Interestingly enough, Nick was the only expert invited to participate – who is not a practicing attorney.
You might be wondering why Nick? There are probably a few interesting highlights of Nick’s bio that you may not be aware of.
In addition to being the Chairman and CEO of First Line Software, Nick is the founder and the editor-in-chief of Software-Russia.com, an international web portal promoting Russian software industry in global markets, and the Chairman of CEE-SECR, the largest independent software engineering conference in Eastern Europe.
Since 2003 Nick is an Аctive Board Member of RUSSOFT – the Russian national association of software developers. He is also a committed advocate for the development of the Russian innovative ecosystem.
This roundtable is one in a series of virtual round tables produced by CorporateLiveWire, a news site that provides business professionals and individuals in the corporate finance sector with information on the latest news and developments from around the globe.
The following are three of the questions directed to Nick and his responses:
What Problems Do You Foresee Relating To Wearable Tech, 3D Printing And Other New Technologies?
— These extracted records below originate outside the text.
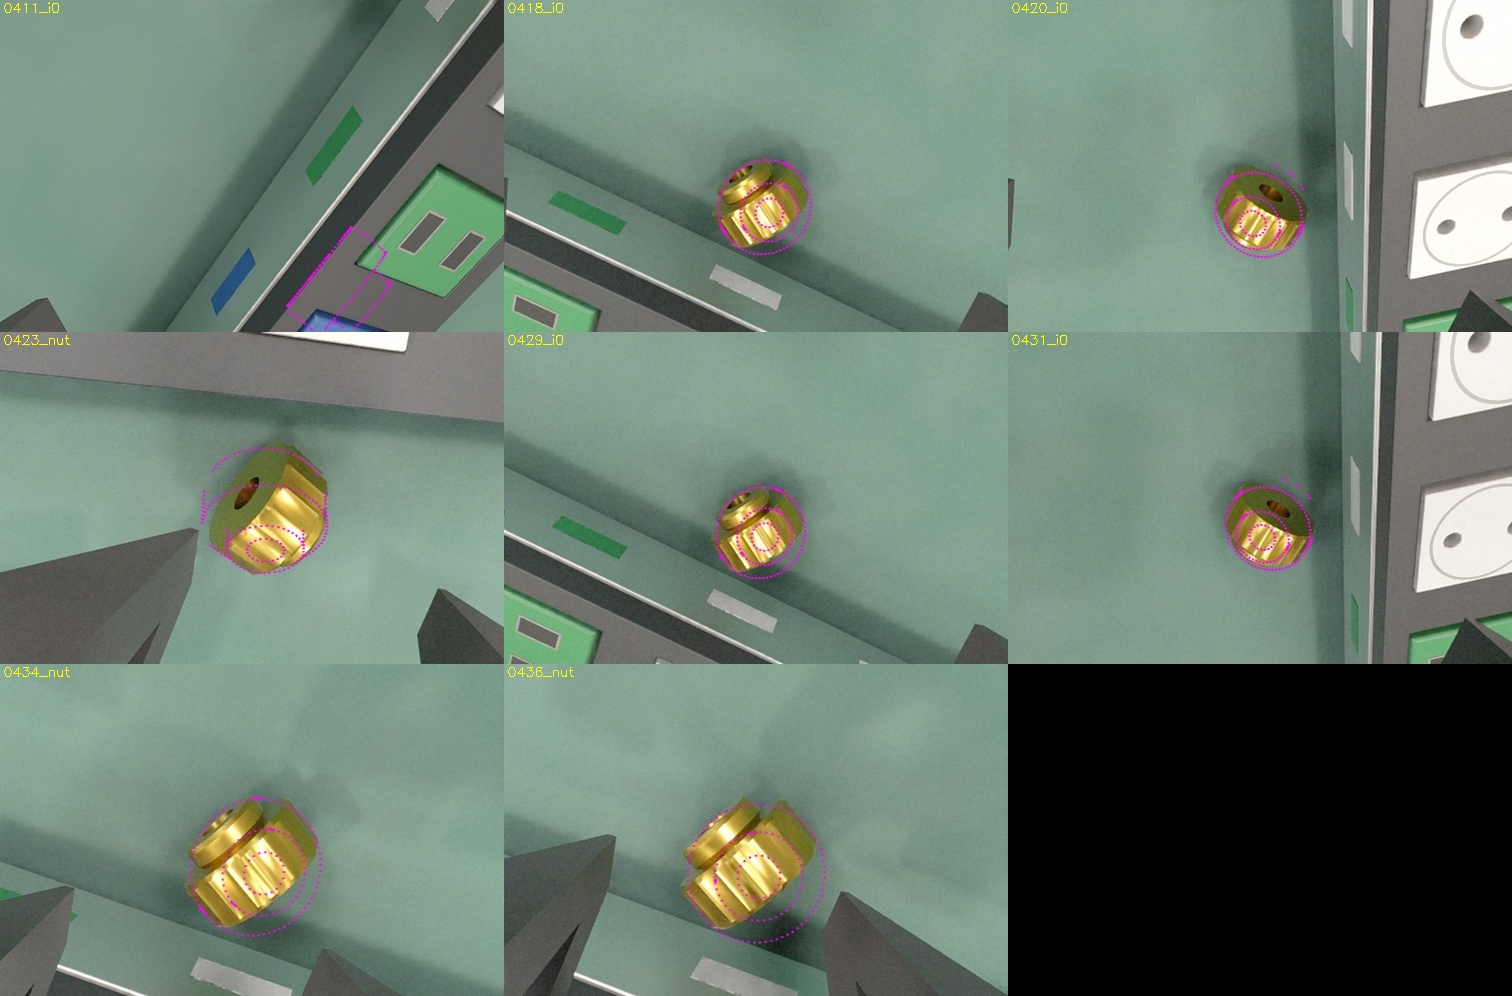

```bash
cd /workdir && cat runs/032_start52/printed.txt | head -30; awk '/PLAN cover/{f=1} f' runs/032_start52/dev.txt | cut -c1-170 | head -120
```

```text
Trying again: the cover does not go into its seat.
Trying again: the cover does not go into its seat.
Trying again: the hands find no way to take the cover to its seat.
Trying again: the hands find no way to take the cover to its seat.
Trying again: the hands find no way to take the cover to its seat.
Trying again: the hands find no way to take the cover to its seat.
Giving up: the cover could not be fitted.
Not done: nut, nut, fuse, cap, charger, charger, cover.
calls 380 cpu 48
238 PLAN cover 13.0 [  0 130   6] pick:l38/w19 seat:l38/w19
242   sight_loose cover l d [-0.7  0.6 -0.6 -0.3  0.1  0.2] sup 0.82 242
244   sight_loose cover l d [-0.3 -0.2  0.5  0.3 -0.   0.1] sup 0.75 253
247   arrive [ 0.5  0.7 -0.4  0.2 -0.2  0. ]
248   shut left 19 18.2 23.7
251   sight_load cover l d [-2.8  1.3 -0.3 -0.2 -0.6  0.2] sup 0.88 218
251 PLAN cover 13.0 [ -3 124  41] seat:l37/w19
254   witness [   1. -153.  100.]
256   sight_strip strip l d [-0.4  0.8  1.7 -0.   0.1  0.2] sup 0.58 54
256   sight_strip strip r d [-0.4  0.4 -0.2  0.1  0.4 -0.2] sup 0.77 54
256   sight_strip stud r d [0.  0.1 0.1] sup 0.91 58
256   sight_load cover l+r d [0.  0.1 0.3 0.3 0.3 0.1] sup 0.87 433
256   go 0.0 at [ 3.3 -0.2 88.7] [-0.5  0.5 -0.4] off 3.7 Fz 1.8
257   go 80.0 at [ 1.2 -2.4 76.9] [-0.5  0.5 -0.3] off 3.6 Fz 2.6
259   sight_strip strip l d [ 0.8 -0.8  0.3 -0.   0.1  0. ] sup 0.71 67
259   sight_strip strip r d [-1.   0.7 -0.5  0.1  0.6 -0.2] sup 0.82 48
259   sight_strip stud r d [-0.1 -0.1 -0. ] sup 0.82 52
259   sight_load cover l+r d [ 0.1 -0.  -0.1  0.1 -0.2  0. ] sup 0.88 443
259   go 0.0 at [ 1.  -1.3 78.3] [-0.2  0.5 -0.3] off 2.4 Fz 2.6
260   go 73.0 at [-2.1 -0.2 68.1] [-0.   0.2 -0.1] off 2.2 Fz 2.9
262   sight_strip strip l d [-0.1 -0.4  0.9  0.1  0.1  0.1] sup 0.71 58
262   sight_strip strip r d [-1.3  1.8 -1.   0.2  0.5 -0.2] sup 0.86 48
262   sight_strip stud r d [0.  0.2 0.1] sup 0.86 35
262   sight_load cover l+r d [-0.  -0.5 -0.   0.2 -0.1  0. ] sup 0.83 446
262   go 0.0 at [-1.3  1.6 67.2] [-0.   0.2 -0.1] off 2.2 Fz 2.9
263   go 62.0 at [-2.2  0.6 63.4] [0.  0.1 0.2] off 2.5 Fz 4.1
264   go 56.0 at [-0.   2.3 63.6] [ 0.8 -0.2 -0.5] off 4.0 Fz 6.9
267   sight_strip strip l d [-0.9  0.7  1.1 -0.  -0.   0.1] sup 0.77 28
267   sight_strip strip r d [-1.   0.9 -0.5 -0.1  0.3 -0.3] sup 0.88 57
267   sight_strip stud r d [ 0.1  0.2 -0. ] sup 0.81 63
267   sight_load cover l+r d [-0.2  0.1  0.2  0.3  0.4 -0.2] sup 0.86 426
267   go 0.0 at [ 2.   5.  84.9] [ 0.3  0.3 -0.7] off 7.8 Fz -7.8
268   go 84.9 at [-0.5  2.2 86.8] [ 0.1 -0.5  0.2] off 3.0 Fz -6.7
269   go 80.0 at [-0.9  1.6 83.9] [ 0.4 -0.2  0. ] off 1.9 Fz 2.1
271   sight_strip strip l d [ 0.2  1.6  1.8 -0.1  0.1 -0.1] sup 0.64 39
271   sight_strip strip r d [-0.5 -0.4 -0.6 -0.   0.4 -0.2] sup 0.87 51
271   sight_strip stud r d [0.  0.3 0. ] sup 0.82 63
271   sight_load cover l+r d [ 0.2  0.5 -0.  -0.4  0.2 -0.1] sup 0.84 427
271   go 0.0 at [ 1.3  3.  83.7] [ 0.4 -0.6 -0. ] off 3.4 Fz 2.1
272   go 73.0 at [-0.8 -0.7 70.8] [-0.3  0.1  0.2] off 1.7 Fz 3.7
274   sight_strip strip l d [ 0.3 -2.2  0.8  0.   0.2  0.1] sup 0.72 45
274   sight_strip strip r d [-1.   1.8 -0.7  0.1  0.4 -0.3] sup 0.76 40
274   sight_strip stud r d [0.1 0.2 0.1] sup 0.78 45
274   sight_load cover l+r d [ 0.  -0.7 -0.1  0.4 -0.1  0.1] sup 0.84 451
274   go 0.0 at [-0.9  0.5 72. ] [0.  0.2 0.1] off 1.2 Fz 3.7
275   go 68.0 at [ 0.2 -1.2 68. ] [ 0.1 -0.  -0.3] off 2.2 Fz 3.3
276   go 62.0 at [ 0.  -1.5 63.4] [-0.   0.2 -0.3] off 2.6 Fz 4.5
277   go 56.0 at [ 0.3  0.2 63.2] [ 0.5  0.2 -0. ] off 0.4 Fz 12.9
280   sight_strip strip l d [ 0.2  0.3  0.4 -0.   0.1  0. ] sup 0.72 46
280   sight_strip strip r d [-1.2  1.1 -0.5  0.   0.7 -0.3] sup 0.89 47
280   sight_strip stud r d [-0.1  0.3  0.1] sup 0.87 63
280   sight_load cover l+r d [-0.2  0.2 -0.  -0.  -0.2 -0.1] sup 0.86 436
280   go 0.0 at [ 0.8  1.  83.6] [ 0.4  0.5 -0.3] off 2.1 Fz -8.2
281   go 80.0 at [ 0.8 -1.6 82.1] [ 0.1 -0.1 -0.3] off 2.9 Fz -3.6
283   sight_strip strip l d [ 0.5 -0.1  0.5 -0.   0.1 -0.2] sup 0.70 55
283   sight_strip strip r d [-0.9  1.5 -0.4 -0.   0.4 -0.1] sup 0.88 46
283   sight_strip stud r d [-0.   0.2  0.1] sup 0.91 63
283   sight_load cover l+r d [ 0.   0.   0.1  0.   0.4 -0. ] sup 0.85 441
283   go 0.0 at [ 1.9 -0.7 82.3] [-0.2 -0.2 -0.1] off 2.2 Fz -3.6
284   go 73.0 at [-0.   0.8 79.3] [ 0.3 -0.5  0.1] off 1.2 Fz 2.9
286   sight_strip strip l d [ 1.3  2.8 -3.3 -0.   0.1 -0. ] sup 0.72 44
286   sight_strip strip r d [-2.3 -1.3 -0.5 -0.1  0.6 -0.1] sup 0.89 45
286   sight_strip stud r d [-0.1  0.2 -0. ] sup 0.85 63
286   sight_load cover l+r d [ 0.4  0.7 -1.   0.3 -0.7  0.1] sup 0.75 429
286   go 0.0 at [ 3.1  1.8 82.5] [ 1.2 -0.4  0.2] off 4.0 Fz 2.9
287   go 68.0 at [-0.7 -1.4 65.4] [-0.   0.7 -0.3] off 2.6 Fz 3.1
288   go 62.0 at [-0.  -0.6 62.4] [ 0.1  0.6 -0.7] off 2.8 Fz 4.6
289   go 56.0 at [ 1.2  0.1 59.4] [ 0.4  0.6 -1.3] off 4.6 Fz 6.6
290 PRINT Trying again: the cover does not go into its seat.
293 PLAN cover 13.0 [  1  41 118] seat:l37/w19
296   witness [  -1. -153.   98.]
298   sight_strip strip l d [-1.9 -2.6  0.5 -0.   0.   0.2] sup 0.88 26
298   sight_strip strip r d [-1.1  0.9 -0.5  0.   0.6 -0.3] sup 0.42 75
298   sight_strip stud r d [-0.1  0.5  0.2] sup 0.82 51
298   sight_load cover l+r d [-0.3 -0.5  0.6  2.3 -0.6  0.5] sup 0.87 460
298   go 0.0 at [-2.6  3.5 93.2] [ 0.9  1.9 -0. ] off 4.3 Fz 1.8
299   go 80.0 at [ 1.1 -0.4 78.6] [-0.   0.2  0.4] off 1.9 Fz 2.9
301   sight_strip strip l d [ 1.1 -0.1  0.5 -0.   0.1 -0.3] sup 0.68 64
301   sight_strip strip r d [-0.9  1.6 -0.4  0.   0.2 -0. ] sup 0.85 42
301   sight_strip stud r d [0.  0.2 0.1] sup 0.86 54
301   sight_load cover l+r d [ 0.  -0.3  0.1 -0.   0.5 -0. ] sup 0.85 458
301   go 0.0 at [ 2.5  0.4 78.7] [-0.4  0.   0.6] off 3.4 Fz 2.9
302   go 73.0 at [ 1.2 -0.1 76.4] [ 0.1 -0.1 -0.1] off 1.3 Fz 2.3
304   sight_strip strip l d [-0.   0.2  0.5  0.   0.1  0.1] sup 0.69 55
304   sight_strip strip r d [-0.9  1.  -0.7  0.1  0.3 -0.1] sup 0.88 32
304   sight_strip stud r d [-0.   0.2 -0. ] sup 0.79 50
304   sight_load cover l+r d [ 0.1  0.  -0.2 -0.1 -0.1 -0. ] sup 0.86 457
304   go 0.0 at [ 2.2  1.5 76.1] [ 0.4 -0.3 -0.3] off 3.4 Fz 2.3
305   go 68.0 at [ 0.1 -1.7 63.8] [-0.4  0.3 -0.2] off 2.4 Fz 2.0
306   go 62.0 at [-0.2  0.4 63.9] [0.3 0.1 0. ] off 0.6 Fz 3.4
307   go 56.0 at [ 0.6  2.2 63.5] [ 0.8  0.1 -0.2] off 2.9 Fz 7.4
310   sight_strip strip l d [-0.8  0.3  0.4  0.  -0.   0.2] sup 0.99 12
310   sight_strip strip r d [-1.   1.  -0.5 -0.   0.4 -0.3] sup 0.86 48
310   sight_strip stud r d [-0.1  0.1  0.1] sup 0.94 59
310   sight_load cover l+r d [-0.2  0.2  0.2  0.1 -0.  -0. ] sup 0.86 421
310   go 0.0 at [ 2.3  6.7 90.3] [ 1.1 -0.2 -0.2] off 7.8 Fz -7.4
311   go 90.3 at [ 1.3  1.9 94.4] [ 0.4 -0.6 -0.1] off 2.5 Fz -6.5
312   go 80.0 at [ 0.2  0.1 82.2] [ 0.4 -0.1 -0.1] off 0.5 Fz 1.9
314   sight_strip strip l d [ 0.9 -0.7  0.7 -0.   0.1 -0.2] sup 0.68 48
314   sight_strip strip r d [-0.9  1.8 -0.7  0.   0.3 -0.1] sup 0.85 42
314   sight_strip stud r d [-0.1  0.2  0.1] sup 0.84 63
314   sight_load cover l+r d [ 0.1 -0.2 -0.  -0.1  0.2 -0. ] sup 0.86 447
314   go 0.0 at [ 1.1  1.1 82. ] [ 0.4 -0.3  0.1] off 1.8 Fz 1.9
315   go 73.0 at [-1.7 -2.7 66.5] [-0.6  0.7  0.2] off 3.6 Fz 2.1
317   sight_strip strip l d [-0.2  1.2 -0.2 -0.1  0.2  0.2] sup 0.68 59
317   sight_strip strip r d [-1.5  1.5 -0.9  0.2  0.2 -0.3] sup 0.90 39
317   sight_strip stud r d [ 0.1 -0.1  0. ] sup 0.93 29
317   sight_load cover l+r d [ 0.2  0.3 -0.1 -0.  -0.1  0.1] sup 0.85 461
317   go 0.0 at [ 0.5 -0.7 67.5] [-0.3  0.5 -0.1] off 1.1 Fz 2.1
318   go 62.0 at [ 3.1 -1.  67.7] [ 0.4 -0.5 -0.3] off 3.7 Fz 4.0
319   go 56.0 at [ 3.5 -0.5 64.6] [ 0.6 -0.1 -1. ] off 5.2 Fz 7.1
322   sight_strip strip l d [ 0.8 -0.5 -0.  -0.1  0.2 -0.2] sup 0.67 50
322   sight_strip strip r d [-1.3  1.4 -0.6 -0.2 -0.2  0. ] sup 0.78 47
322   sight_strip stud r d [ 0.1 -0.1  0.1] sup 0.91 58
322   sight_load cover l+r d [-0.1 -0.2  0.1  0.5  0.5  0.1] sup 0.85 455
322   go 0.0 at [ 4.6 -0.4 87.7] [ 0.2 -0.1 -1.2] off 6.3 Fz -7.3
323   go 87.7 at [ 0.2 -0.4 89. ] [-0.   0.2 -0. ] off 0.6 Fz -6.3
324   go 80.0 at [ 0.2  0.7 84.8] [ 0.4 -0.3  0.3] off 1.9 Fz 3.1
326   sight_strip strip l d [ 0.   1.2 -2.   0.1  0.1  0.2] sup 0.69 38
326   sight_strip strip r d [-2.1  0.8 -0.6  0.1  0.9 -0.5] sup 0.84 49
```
Nick P: Why problems? I would rather talk about opportunities and related challenges. The new technologies conquer the markets with dizzying intensity. The window of opportunity is so wide that (unfortunately?) too many people try to enter it, without proper level of expertise and professionalism. I see this as the biggest challenge.
The software engineering industry has yet to overcome inertia and restructure itself in a way that fundamental issues, such as reliability, security, and robustness, are addressed in standard solutions and platforms made available to all interested and willing to develop applications.
Can You Talk Us Through The Development & Approval Process For New Products Entering The Market?
Nick P: Interestingly, there is not much different in this process today despite the abundance of vendors in the market. The years when technology dictated the process are in the past.
With today’s options of technology enablement, the market defines the process: (i) rapid development of the MVP, (ii) throwing it into the market (iii) monitoring traction and collecting feedback, (iv) deciding on viability, and either throwing it away or publishing first releases as soon as possible. And further on: the loop starts again. I do not see an alternative, at least, as long as we speak about computer software.
What Key Trends Do You Expect To See Over The Coming Year And In An Ideal World What Would You Like To See Implemented Or Changed?
Nick P: I have little doubts in this regard. Following IoT, which is mostly focused on consumer market, Industrial internet is the name of the next revolution. There is so much to do in a variety of fields, starting with ‘hard’ industries (such as manufacturing and natural resources) and ending with ‘soft’ sectors (such as education and health care), with all kind of logistics in the middle (transport, warehouse, etc.).
In an ideal world, sensors and beacons shall cover the Globe and data analysis shall drastically change the efficiency of almost everything. But in the real world, it would be good enough if in 2016 a mere realisation of this revolution were achieved across all sectors of the economy.